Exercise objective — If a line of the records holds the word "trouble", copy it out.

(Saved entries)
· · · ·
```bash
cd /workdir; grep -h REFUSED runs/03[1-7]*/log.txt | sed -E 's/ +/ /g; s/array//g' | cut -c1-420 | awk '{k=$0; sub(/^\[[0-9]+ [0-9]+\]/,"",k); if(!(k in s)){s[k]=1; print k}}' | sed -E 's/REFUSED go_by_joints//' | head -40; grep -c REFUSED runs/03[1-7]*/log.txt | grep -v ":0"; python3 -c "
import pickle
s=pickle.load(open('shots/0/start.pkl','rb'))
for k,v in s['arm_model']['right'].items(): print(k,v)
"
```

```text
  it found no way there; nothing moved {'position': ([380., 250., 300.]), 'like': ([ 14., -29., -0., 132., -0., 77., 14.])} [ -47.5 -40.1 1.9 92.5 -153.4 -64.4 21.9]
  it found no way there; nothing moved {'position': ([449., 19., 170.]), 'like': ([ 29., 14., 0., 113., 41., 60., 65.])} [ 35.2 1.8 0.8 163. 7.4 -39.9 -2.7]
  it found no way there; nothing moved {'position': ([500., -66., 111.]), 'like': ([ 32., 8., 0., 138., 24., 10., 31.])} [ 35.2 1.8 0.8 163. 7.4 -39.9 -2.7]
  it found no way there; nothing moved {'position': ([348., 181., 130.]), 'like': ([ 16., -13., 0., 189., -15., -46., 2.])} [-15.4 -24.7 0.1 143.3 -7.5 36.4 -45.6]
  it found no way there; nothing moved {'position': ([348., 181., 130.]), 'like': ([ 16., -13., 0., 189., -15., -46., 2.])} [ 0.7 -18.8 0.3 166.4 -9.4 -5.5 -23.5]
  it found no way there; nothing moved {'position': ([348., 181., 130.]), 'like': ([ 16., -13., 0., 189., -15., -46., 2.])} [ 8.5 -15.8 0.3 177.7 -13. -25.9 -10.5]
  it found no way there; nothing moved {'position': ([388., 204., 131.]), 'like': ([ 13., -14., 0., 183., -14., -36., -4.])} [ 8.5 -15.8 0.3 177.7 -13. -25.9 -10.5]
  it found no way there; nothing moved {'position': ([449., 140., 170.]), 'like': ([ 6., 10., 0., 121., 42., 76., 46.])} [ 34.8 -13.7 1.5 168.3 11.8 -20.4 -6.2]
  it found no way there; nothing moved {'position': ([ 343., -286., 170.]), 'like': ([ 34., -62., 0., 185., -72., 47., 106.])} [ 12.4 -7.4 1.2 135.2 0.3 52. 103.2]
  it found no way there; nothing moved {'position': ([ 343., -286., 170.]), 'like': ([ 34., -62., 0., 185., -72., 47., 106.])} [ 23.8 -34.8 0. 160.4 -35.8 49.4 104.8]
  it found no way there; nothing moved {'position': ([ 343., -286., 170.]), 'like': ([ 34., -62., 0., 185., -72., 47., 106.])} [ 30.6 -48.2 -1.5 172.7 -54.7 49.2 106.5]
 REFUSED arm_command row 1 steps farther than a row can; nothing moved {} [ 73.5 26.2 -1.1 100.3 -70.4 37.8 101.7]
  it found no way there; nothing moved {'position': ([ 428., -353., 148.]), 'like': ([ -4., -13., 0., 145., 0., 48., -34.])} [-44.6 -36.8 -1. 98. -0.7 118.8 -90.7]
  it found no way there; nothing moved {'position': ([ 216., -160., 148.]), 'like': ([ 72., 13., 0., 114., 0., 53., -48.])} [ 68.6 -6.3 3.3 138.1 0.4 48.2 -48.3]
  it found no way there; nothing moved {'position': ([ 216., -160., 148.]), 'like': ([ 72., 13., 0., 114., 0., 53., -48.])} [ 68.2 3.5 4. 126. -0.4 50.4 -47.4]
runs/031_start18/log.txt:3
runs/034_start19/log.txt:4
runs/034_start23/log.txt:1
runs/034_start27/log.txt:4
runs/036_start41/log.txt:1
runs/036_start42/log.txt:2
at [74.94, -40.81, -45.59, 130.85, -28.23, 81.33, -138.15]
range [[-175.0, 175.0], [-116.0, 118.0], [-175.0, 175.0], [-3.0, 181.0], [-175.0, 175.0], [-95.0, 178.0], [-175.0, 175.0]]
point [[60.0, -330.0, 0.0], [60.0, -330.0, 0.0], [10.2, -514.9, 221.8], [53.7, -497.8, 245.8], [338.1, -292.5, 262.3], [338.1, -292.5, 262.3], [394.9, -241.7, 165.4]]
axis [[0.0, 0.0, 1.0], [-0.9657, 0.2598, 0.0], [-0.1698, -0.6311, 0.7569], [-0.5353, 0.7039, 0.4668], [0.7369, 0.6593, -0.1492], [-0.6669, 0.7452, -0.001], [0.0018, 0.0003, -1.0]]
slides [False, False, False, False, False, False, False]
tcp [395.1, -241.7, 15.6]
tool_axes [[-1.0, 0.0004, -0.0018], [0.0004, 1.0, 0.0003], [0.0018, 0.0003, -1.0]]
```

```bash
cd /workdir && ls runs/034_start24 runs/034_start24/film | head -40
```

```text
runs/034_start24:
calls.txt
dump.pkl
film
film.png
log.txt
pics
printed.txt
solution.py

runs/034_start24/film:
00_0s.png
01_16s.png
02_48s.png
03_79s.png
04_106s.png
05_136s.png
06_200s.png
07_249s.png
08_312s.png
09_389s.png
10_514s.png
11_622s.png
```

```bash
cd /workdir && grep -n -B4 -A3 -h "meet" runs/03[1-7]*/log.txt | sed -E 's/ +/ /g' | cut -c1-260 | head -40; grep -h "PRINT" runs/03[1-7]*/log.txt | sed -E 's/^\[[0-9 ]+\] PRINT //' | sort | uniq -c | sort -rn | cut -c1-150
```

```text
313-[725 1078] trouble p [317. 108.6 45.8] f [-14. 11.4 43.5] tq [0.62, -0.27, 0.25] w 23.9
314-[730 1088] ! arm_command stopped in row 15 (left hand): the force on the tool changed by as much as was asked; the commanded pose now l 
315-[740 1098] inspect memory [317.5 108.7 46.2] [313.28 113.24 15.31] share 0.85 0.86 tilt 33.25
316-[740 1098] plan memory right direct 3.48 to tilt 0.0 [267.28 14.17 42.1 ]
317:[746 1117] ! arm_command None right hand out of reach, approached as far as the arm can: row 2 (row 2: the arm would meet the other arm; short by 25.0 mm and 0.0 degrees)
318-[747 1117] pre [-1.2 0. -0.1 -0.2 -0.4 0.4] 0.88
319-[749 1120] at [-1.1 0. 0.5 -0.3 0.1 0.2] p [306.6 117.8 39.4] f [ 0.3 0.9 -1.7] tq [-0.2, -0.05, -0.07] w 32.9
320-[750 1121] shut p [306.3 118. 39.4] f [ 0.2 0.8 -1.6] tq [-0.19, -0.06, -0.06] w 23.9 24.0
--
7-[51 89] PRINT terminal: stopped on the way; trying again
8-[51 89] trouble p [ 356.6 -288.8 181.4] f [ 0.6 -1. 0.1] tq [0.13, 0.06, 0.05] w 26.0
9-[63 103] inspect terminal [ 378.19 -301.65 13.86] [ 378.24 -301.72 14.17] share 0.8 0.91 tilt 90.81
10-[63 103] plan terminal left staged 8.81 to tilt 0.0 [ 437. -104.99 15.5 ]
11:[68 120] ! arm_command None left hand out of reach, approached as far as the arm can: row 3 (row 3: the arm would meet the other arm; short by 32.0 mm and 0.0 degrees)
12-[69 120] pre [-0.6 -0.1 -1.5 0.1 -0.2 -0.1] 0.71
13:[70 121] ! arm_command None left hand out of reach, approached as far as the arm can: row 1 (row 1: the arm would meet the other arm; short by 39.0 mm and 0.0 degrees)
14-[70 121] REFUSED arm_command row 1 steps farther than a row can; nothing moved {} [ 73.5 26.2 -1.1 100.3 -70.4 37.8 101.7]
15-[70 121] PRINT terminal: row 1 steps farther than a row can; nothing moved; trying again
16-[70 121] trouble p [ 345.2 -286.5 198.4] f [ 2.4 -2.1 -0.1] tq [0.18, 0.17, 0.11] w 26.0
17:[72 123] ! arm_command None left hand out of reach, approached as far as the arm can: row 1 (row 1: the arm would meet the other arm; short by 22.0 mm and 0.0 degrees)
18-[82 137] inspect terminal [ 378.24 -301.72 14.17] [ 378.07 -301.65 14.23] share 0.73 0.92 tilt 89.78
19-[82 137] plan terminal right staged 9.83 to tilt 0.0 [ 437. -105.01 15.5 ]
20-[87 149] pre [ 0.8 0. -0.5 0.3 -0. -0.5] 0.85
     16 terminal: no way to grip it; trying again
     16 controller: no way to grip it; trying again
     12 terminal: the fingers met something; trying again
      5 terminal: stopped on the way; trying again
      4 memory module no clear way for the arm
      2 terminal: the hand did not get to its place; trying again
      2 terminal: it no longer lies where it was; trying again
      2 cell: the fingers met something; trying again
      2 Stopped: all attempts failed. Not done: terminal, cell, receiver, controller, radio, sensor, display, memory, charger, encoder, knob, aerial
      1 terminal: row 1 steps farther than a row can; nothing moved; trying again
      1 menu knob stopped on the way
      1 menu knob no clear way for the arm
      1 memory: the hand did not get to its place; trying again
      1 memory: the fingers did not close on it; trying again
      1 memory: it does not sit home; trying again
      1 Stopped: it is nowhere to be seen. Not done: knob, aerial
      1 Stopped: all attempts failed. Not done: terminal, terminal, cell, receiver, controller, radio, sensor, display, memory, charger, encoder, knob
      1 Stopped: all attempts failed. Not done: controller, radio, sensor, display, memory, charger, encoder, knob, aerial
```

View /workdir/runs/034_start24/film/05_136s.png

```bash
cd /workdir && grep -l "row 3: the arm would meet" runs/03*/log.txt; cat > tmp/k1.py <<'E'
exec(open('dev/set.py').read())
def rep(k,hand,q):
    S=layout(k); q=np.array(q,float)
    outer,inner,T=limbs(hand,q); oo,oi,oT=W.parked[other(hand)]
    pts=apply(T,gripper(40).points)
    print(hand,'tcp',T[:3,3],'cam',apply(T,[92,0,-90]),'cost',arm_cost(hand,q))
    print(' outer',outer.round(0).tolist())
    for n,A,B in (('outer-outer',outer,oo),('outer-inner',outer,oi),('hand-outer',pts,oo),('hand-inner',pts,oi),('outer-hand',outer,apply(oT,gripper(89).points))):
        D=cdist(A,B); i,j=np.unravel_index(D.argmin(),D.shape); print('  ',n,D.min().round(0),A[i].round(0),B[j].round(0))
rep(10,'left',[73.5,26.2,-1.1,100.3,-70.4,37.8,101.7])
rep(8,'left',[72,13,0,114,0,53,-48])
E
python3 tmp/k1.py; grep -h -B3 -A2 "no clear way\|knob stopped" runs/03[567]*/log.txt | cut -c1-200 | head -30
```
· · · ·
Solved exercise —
313-[725 1078] trouble p [317. 108.6 45.8] f [-14. 11.4 43.5] tq [0.62, -0.27, 0.25] w 23.9
8-[51 89] trouble p [ 356.6 -288.8 181.4] f [ 0.6 -1. 0.1] tq [0.13, 0.06, 0.05] w 26.0
16-[70 121] trouble p [ 345.2 -286.5 198.4] f [ 2.4 -2.1 -0.1] tq [0.18, 0.17, 0.11] w 26.0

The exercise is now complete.